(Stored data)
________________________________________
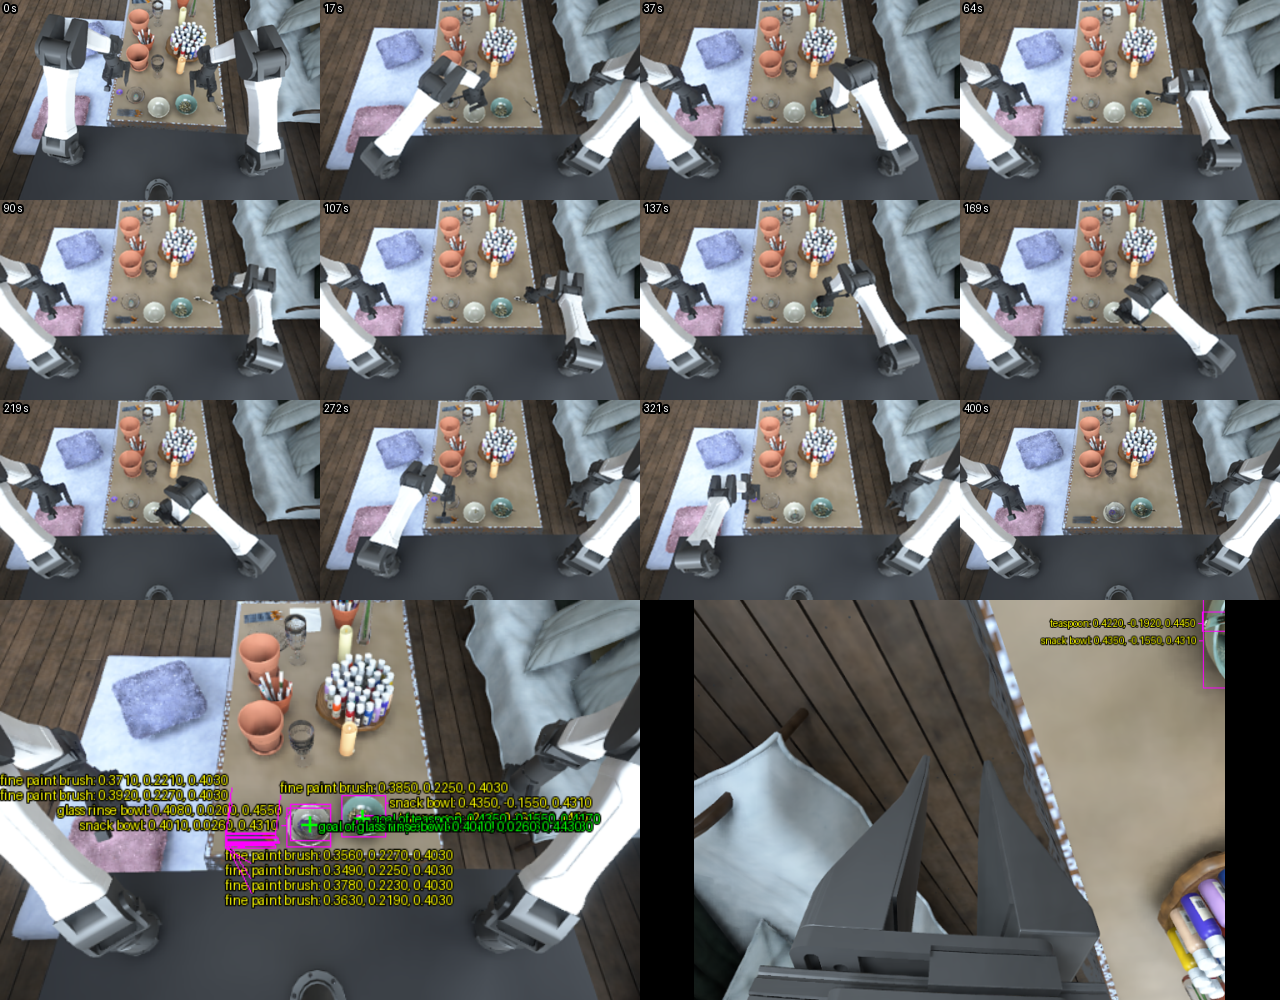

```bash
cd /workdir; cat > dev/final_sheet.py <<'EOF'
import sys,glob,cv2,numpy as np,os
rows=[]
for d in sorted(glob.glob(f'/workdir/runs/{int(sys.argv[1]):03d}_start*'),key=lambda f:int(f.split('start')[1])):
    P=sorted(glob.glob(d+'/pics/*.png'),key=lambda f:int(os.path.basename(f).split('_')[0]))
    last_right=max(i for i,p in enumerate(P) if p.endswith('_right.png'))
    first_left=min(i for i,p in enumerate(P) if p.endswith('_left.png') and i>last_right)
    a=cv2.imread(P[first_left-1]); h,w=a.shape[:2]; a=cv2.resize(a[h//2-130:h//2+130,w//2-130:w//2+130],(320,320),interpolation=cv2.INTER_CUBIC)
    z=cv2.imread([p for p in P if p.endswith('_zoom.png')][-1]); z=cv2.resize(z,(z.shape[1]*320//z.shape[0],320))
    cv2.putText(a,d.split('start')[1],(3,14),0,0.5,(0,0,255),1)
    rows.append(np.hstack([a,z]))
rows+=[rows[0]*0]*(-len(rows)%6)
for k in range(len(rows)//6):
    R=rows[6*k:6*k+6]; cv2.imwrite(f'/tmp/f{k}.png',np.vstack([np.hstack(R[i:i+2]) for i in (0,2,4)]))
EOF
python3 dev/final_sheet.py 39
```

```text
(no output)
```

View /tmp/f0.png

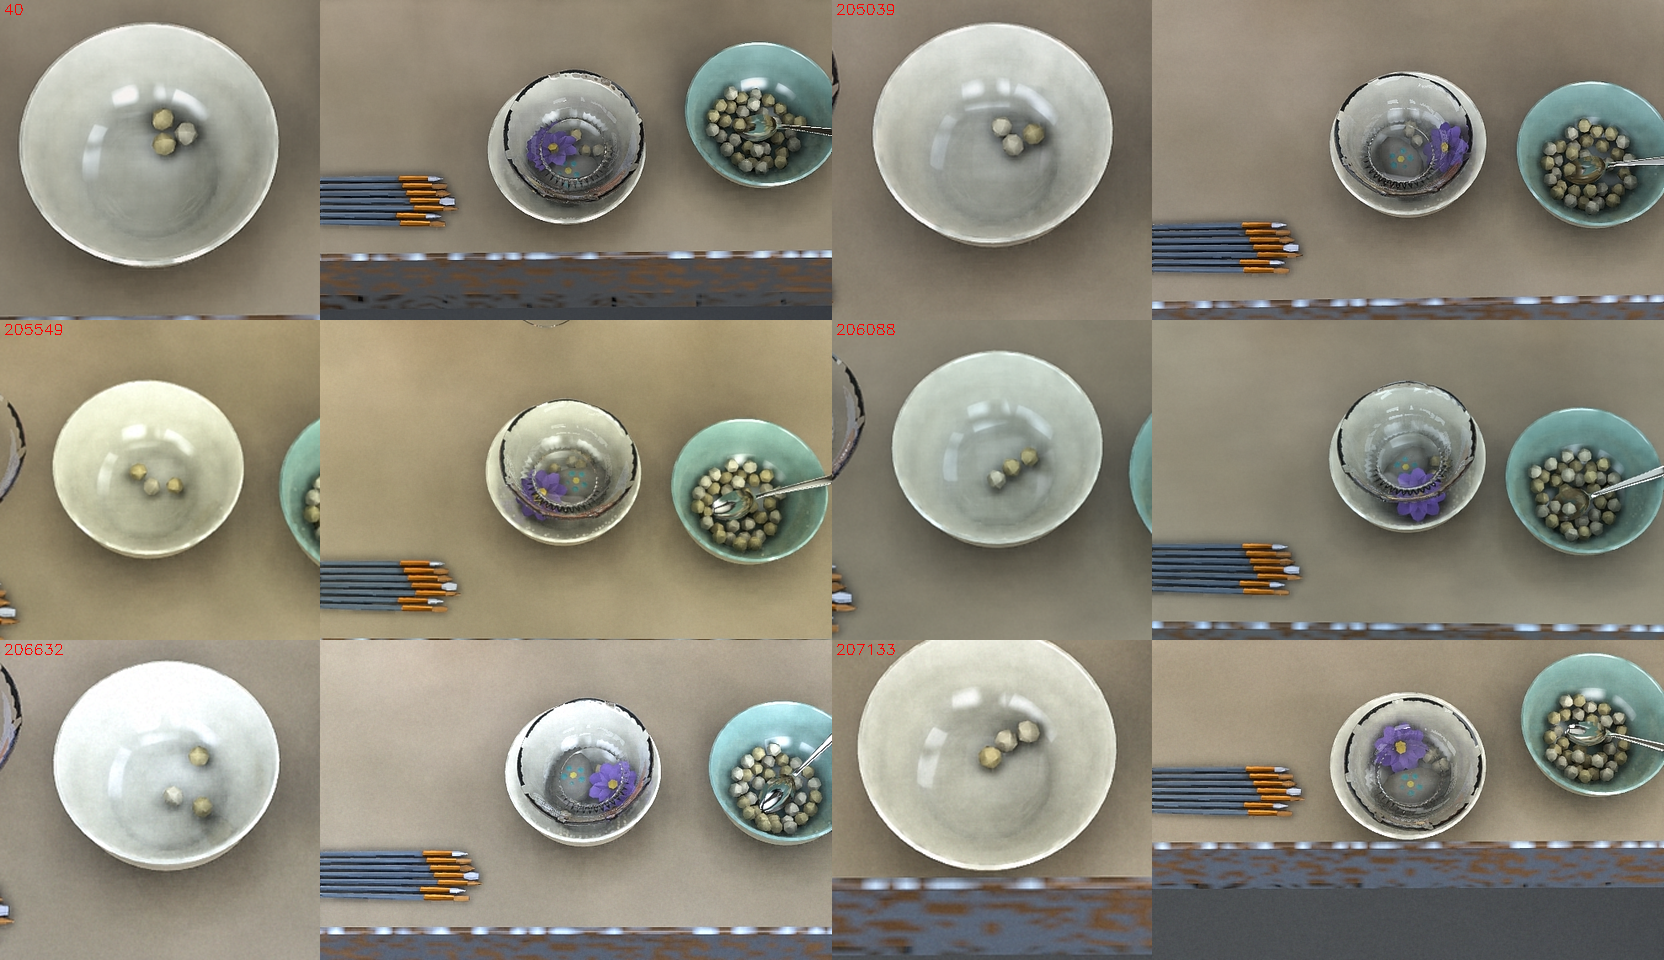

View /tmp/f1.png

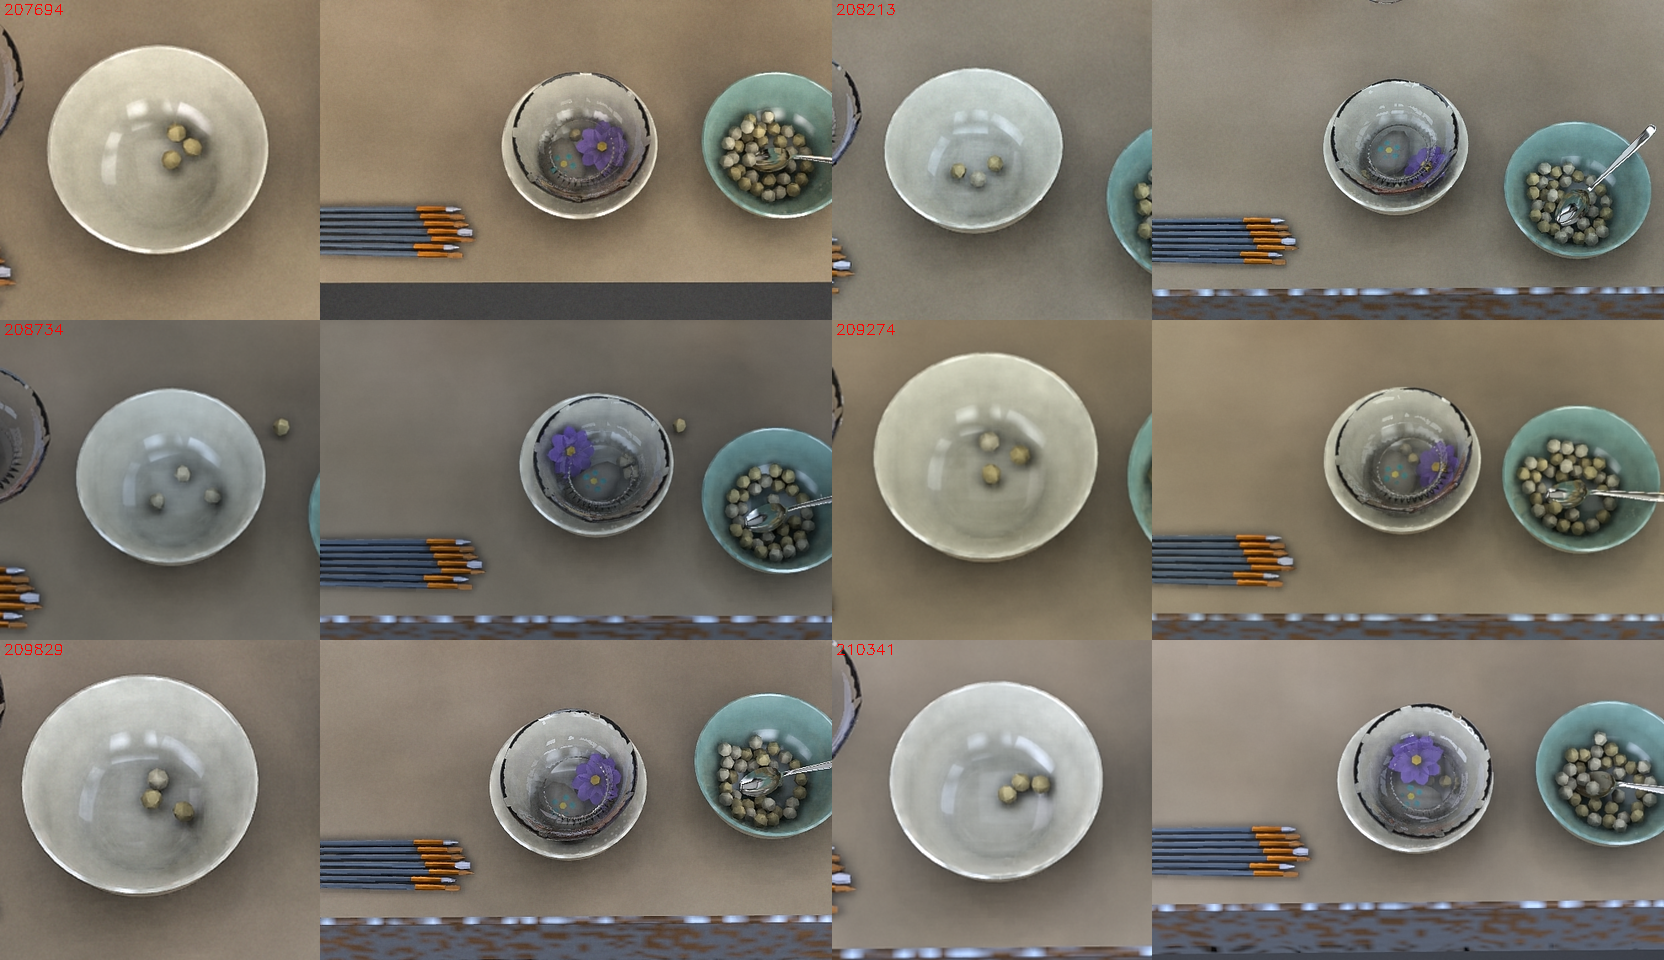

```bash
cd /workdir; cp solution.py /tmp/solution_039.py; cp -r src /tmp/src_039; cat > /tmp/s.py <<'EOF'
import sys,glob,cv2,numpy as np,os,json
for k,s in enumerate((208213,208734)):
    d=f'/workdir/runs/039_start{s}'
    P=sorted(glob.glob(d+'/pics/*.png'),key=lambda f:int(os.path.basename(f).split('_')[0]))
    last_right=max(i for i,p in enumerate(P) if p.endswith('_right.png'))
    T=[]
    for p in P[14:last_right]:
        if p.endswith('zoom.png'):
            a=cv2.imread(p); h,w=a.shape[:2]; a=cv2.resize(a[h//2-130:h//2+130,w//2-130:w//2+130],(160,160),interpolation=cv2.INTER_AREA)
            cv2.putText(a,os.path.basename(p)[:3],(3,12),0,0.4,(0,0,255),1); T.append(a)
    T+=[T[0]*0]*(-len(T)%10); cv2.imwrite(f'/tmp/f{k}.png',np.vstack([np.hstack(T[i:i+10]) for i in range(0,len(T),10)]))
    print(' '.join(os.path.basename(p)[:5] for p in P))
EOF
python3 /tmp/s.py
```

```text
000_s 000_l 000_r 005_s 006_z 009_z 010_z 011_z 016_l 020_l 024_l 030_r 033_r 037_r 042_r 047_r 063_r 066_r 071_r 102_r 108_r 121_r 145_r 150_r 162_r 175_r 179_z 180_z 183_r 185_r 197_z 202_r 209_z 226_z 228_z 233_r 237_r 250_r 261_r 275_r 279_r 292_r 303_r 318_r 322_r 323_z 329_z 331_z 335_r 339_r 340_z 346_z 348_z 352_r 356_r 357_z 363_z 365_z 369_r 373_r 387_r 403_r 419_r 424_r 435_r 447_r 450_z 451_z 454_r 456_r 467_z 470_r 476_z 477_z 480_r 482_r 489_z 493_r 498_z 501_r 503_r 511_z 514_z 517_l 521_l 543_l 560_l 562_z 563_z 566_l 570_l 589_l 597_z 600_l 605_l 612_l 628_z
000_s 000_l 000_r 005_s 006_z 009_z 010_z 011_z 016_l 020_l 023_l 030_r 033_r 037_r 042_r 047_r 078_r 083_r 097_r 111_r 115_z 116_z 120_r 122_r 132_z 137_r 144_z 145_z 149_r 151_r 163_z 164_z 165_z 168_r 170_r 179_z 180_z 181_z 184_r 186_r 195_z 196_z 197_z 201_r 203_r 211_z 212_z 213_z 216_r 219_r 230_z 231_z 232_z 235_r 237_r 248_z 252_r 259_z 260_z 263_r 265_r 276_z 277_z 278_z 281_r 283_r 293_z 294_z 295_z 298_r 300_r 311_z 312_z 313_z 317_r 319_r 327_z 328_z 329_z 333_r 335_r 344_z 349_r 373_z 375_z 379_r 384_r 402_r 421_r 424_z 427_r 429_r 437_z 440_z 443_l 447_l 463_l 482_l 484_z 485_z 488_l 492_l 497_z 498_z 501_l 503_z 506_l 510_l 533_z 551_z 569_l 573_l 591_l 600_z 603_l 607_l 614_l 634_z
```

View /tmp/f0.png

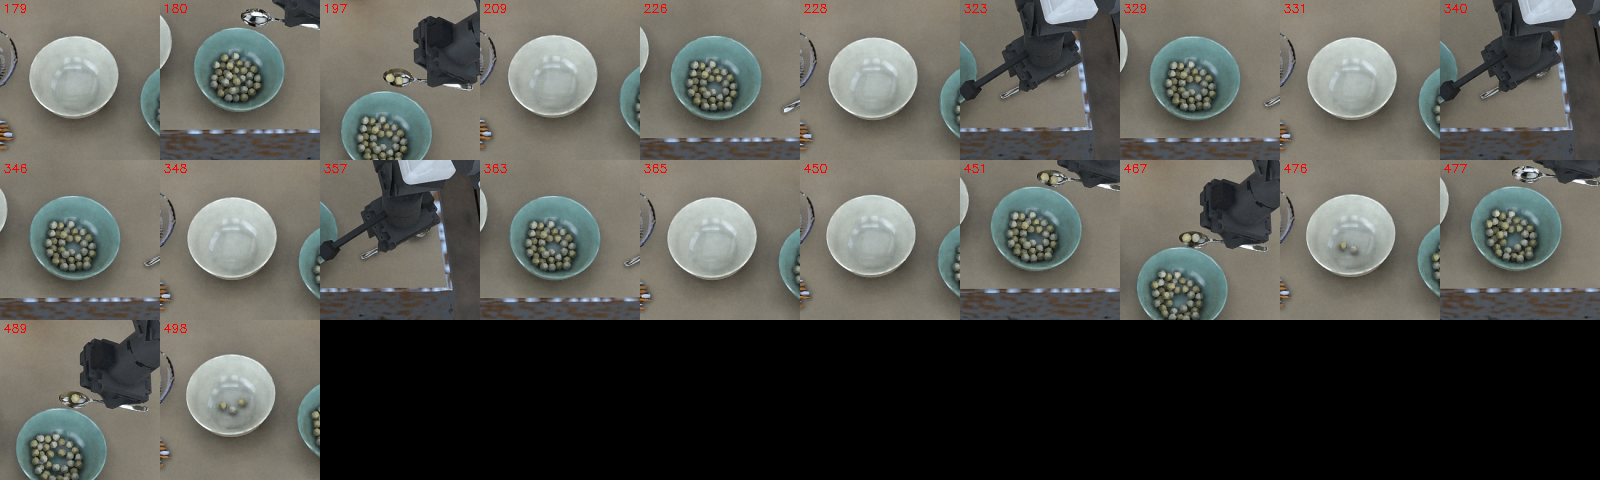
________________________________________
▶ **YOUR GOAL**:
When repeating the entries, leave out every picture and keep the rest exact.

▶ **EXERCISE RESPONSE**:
```bash
cd /workdir; cat > dev/final_sheet.py <<'EOF'
import sys,glob,cv2,numpy as np,os
rows=[]
for d in sorted(glob.glob(f'/workdir/runs/{int(sys.argv[1]):03d}_start*'),key=lambda f:int(f.split('start')[1])):
    P=sorted(glob.glob(d+'/pics/*.png'),key=lambda f:int(os.path.basename(f).split('_')[0]))
    last_right=max(i for i,p in enumerate(P) if p.endswith('_right.png'))
    first_left=min(i for i,p in enumerate(P) if p.endswith('_left.png') and i>last_right)
    a=cv2.imread(P[first_left-1]); h,w=a.shape[:2]; a=cv2.resize(a[h//2-130:h//2+130,w//2-130:w//2+130],(320,320),interpolation=cv2.INTER_CUBIC)
    z=cv2.imread([p for p in P if p.endswith('_zoom.png')][-1]); z=cv2.resize(z,(z.shape[1]*320//z.shape[0],320))
    cv2.putText(a,d.split('start')[1],(3,14),0,0.5,(0,0,255),1)
    rows.append(np.hstack([a,z]))
rows+=[rows[0]*0]*(-len(rows)%6)
for k in range(len(rows)//6):
    R=rows[6*k:6*k+6]; cv2.imwrite(f'/tmp/f{k}.png',np.vstack([np.hstack(R[i:i+2]) for i in (0,2,4)]))
EOF
python3 dev/final_sheet.py 39
```

```text
(no output)
```

View /tmp/f0.png


View /tmp/f1.png


```bash
cd /workdir; cp solution.py /tmp/solution_039.py; cp -r src /tmp/src_039; cat > /tmp/s.py <<'EOF'
import sys,glob,cv2,numpy as np,os,json
for k,s in enumerate((208213,208734)):
    d=f'/workdir/runs/039_start{s}'
    P=sorted(glob.glob(d+'/pics/*.png'),key=lambda f:int(os.path.basename(f).split('_')[0]))
    last_right=max(i for i,p in enumerate(P) if p.endswith('_right.png'))
    T=[]
    for p in P[14:last_right]:
        if p.endswith('zoom.png'):
            a=cv2.imread(p); h,w=a.shape[:2]; a=cv2.resize(a[h//2-130:h//2+130,w//2-130:w//2+130],(160,160),interpolation=cv2.INTER_AREA)
            cv2.putText(a,os.path.basename(p)[:3],(3,12),0,0.4,(0,0,255),1); T.append(a)
    T+=[T[0]*0]*(-len(T)%10); cv2.imwrite(f'/tmp/f{k}.png',np.vstack([np.hstack(T[i:i+10]) for i in range(0,len(T),10)]))
    print(' '.join(os.path.basename(p)[:5] for p in P))
EOF
python3 /tmp/s.py
```

```text
000_s 000_l 000_r 005_s 006_z 009_z 010_z 011_z 016_l 020_l 024_l 030_r 033_r 037_r 042_r 047_r 063_r 066_r 071_r 102_r 108_r 121_r 145_r 150_r 162_r 175_r 179_z 180_z 183_r 185_r 197_z 202_r 209_z 226_z 228_z 233_r 237_r 250_r 261_r 275_r 279_r 292_r 303_r 318_r 322_r 323_z 329_z 331_z 335_r 339_r 340_z 346_z 348_z 352_r 356_r 357_z 363_z 365_z 369_r 373_r 387_r 403_r 419_r 424_r 435_r 447_r 450_z 451_z 454_r 456_r 467_z 470_r 476_z 477_z 480_r 482_r 489_z 493_r 498_z 501_r 503_r 511_z 514_z 517_l 521_l 543_l 560_l 562_z 563_z 566_l 570_l 589_l 597_z 600_l 605_l 612_l 628_z
000_s 000_l 000_r 005_s 006_z 009_z 010_z 011_z 016_l 020_l 023_l 030_r 033_r 037_r 042_r 047_r 078_r 083_r 097_r 111_r 115_z 116_z 120_r 122_r 132_z 137_r 144_z 145_z 149_r 151_r 163_z 164_z 165_z 168_r 170_r 179_z 180_z 181_z 184_r 186_r 195_z 196_z 197_z 201_r 203_r 211_z 212_z 213_z 216_r 219_r 230_z 231_z 232_z 235_r 237_r 248_z 252_r 259_z 260_z 263_r 265_r 276_z 277_z 278_z 281_r 283_r 293_z 294_z 295_z 298_r 300_r 311_z 312_z 313_z 317_r 319_r 327_z 328_z 329_z 333_r 335_r 344_z 349_r 373_z 375_z 379_r 384_r 402_r 421_r 424_z 427_r 429_r 437_z 440_z 443_l 447_l 463_l 482_l 484_z 485_z 488_l 492_l 497_z 498_z 501_l 503_z 506_l 510_l 533_z 551_z 569_l 573_l 591_l 600_z 603_l 607_l 614_l 634_z
```

View /tmp/f0.png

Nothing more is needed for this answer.